The ElevAItor will probably still be there after the next correction, although a bit tweaked and regrouped perhaps. Your capital will be too, ready to deploy, which is the whole point.
And if you prefer to stay fully invested, in our view there are several safer, higher‑quality bets currently priced very attractively. Capital is like liquid in communicating vessels: it had to rush into AI from somewhere1, and those “somewheres” — the parts of the market it rushed out of — are exactly where today’s opportunities are likely to be hiding.
Perhaps we can talk about it next time!
- Michał, CyberMoat
Uncovering risks, securing opportunities.
We recognise that a significant part of this “capital” was not patiently accumulated savings, but money effectively created out of thin air through credit expansion, fiscal deficits and monetary stimulus.

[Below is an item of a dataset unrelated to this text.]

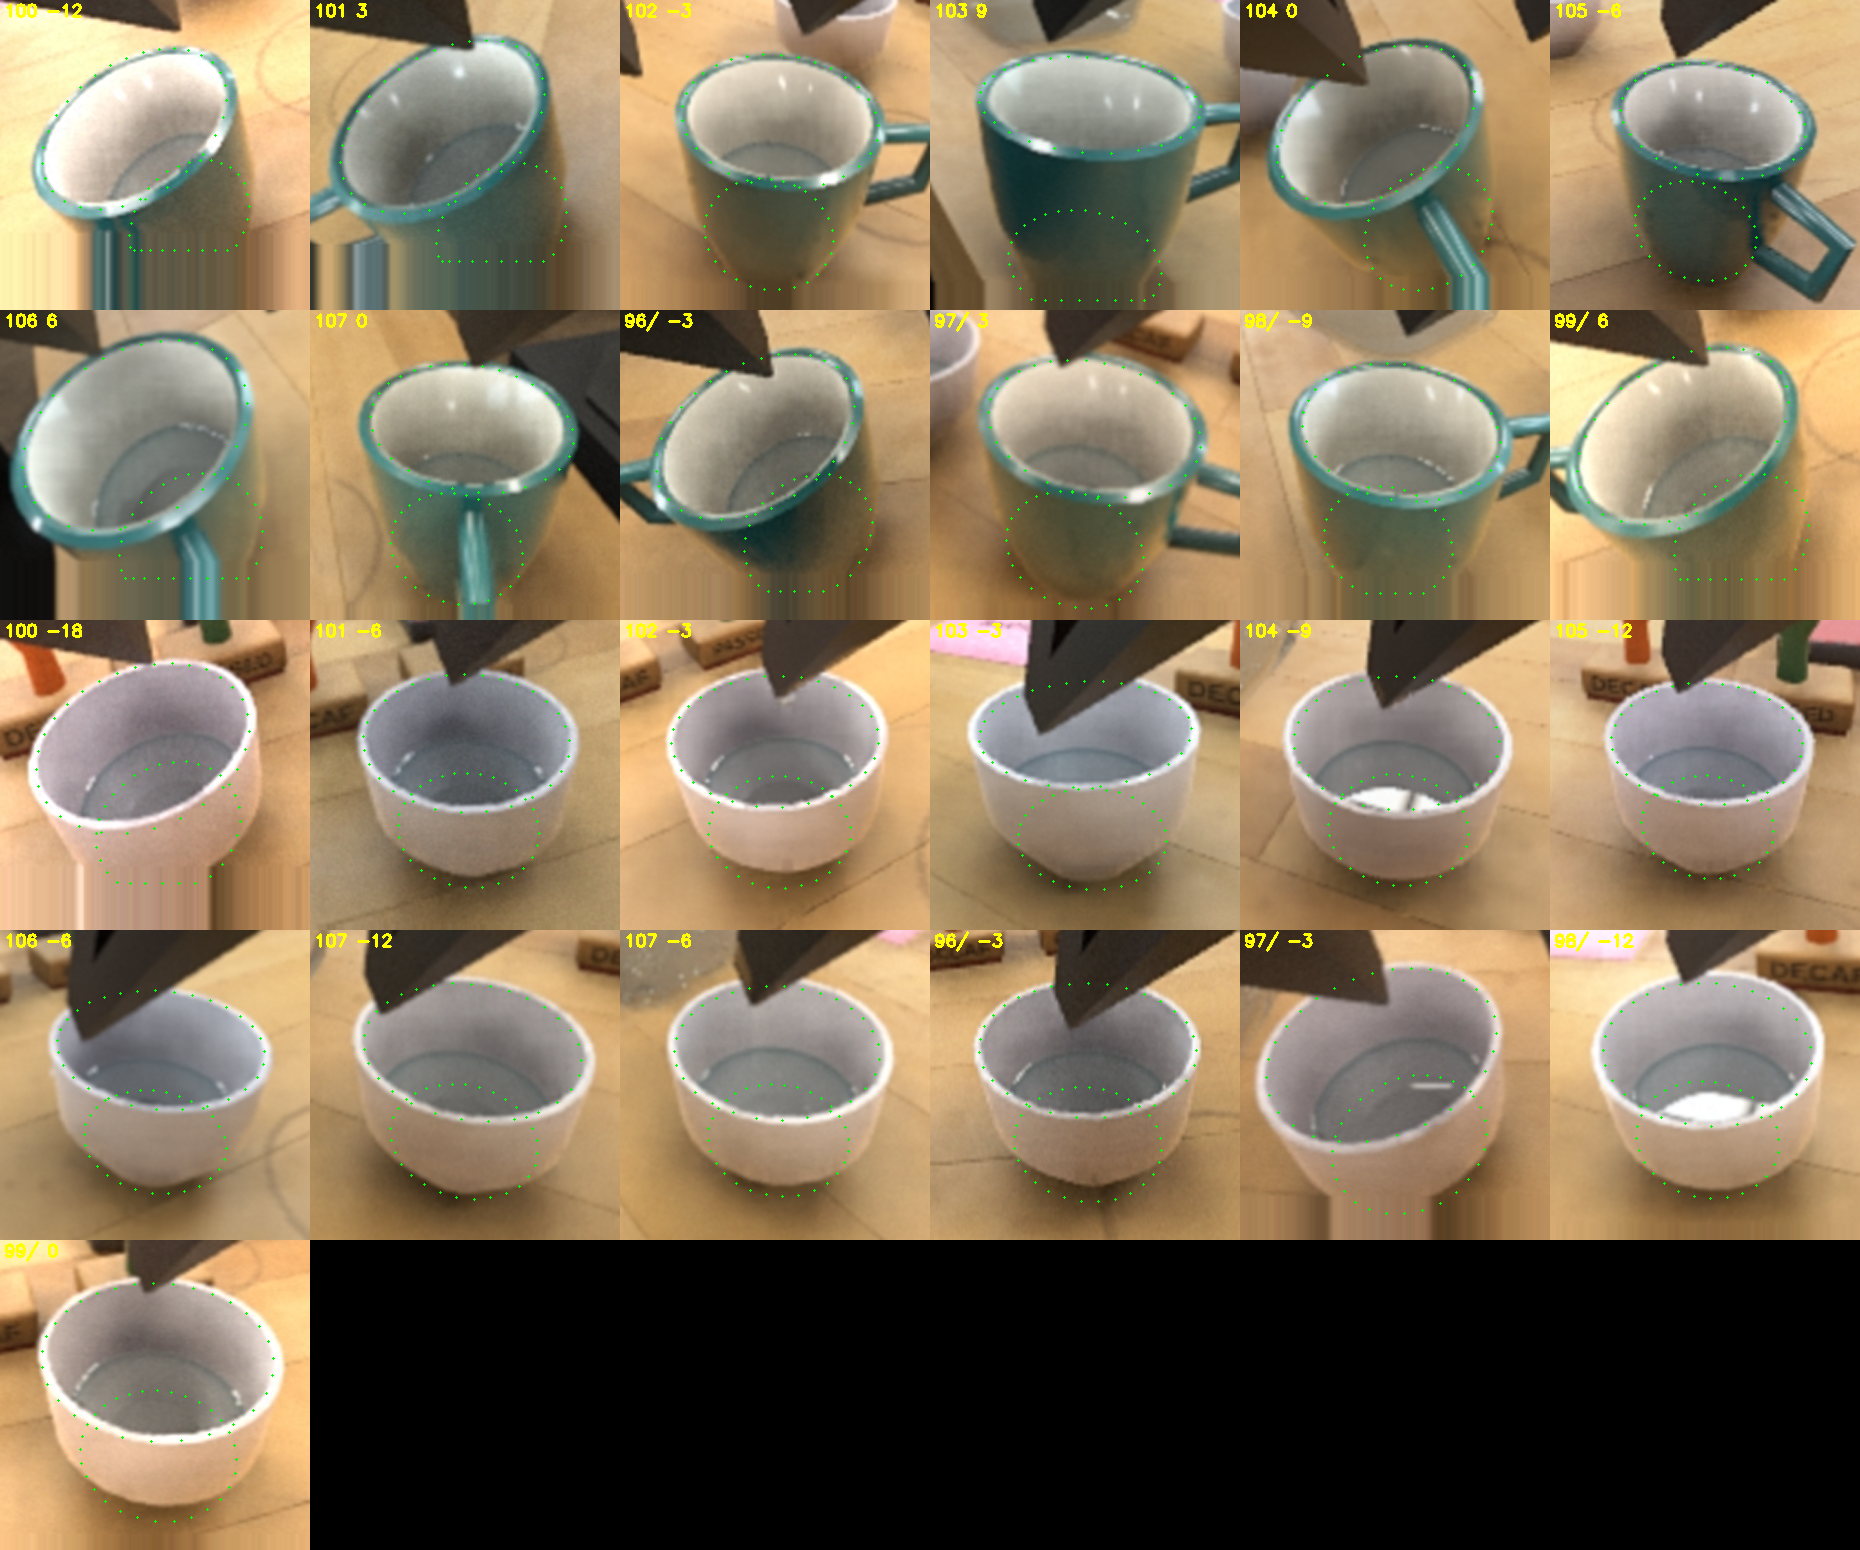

From an Austrian‑leaning perspective, the alliance between government money‑printing (via debt and central‑bank policy) and Big Tech/asset markets has clearly helped to inflate this AI bubble. On top of that artificial liquidity, powerful amplifiers like FOMO and the rise of passive investing (which mechanically channels money flows into whatever is already big and expensive) further concentrate capital in the same names. Still, even with all this in the background, the classic mechanisms remain the same: herd behaviour, reflexivity, incentives and basic economic principles are all very much intact.